Many randomized algorithms can be derandomized efficiently using either the method of conditional expectations or probability spaces with low (almost-) independence. A series of papers, beginning with Luby (1993) and continuing with Berger & Rompel (1991) and Chari et al. (2000), showed that these techniques can be combined to give deterministic parallel algorithms for combinatorial optimization problems involving sums of $w$-juntas. We improve these algorithms through derandomized variable partitioning and a new code construction for fooling Fourier characters over $GF(2)$. This reduces the processor complexity to essentially independent of $w$ while the running time is reduced from exponential in $w$ to linear in $w$. As a key subroutine, we give a new algorithm to generate a probability space which can fool a given set of neighborhoods. Schulman (1992) gave an NC algorithm to do so for neighborhoods of size $w \leq O(\log n)$. Our new algorithm is NC1, with essentially optimal time and processor complexity, when $w = O(\log n)$; it remains NC up to $w = \text{polylog}(n)$. This answers an open problem of Schulman.

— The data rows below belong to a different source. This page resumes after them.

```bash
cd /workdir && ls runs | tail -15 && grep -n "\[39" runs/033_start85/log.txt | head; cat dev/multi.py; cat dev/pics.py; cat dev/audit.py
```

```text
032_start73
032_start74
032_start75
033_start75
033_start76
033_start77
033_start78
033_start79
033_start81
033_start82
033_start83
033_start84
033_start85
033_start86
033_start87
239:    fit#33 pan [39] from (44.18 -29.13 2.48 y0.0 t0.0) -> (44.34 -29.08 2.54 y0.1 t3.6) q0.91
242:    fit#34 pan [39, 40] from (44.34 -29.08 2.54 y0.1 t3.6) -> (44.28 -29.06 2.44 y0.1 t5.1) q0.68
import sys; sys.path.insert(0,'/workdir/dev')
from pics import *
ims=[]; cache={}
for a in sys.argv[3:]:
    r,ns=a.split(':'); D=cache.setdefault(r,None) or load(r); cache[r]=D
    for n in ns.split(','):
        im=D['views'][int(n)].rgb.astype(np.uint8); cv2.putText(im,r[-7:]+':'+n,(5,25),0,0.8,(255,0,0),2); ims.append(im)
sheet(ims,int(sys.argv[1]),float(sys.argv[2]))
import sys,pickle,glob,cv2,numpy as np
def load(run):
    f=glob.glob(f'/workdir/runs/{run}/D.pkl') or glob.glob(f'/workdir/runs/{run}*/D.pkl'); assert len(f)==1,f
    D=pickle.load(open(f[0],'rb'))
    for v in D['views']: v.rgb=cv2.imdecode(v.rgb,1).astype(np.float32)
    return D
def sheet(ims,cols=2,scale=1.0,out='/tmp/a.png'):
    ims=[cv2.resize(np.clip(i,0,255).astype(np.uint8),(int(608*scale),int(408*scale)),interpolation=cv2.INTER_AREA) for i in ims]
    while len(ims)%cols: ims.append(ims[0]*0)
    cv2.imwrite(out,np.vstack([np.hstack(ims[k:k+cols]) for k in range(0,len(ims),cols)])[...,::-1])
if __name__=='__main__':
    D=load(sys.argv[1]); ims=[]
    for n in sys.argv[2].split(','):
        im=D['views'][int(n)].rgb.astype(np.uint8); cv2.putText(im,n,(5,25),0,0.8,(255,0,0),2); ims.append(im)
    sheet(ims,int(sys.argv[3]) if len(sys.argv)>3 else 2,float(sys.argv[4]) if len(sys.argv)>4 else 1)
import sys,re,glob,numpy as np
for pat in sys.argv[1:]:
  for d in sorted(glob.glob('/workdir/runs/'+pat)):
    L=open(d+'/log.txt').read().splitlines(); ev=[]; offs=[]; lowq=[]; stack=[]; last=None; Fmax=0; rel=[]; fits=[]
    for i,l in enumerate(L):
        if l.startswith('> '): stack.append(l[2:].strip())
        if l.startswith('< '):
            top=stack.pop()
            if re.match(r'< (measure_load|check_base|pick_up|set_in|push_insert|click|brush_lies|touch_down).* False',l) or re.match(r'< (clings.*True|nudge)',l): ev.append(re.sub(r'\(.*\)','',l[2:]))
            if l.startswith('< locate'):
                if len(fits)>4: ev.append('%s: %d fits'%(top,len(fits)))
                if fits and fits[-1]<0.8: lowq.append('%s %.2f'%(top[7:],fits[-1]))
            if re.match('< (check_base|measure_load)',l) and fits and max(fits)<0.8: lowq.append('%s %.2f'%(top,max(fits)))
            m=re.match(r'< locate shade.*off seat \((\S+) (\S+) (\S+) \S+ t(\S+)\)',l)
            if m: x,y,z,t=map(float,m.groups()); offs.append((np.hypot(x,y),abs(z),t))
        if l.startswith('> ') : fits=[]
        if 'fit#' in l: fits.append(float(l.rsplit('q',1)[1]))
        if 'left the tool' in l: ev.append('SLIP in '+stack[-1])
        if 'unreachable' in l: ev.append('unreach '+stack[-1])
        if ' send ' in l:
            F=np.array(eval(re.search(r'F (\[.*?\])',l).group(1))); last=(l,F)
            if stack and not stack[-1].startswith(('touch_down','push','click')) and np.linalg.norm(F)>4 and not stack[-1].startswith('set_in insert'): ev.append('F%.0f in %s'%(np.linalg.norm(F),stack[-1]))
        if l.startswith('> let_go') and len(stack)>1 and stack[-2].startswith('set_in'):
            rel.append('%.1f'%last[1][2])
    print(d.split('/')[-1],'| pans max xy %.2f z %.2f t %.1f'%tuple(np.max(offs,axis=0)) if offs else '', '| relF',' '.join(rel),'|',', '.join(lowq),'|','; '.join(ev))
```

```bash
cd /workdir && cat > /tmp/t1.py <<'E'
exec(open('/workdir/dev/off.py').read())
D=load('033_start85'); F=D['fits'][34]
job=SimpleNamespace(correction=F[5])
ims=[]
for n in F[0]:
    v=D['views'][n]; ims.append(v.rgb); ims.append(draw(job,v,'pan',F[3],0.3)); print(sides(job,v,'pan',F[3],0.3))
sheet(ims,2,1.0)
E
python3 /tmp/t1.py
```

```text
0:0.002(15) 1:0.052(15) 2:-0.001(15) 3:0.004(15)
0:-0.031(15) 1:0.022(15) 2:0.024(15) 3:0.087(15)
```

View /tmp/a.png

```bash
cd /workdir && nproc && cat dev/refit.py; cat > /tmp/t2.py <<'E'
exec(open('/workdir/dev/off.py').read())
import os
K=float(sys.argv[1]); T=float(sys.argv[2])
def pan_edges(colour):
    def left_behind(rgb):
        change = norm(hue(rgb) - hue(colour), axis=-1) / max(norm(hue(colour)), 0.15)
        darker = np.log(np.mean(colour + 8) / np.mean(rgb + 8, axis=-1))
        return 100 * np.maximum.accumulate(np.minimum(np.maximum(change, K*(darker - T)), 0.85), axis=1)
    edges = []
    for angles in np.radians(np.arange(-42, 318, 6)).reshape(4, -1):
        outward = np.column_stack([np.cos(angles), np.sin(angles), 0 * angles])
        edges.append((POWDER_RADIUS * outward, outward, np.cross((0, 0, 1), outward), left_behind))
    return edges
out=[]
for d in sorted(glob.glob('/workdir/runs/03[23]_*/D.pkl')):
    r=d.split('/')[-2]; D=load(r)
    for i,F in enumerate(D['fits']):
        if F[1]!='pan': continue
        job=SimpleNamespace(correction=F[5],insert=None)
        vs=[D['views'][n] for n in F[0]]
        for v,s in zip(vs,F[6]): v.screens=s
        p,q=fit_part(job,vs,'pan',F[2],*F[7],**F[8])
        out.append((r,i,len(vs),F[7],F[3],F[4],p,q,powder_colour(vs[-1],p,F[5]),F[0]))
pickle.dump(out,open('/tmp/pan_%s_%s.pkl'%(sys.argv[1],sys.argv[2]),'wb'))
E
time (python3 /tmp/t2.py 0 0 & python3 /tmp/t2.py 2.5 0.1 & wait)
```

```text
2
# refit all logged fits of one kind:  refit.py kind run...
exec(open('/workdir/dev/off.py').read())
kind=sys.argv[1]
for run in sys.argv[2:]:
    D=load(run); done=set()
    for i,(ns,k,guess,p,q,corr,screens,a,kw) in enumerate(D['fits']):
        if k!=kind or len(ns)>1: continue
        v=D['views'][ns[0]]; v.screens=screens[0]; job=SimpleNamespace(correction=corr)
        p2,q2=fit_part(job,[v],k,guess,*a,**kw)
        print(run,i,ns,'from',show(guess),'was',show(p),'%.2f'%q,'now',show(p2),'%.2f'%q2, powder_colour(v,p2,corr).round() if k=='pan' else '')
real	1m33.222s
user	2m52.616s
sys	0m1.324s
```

One major application of these algorithms is an NC algorithm for the Lov\'{a}sz Local Lemma. Previous NC algorithms, including the seminal algorithm of Moser & Tardos (2010) and the work of Chandrasekaran et. al (2013), required that (essentially) the bad-events could span only $O(\log n)$ variables; we relax this to $\text{polylog}(n)$ variables. We use this for an $\text{NC}^2$ algorithm for defective vertex coloring, which works for arbitrary degree graphs.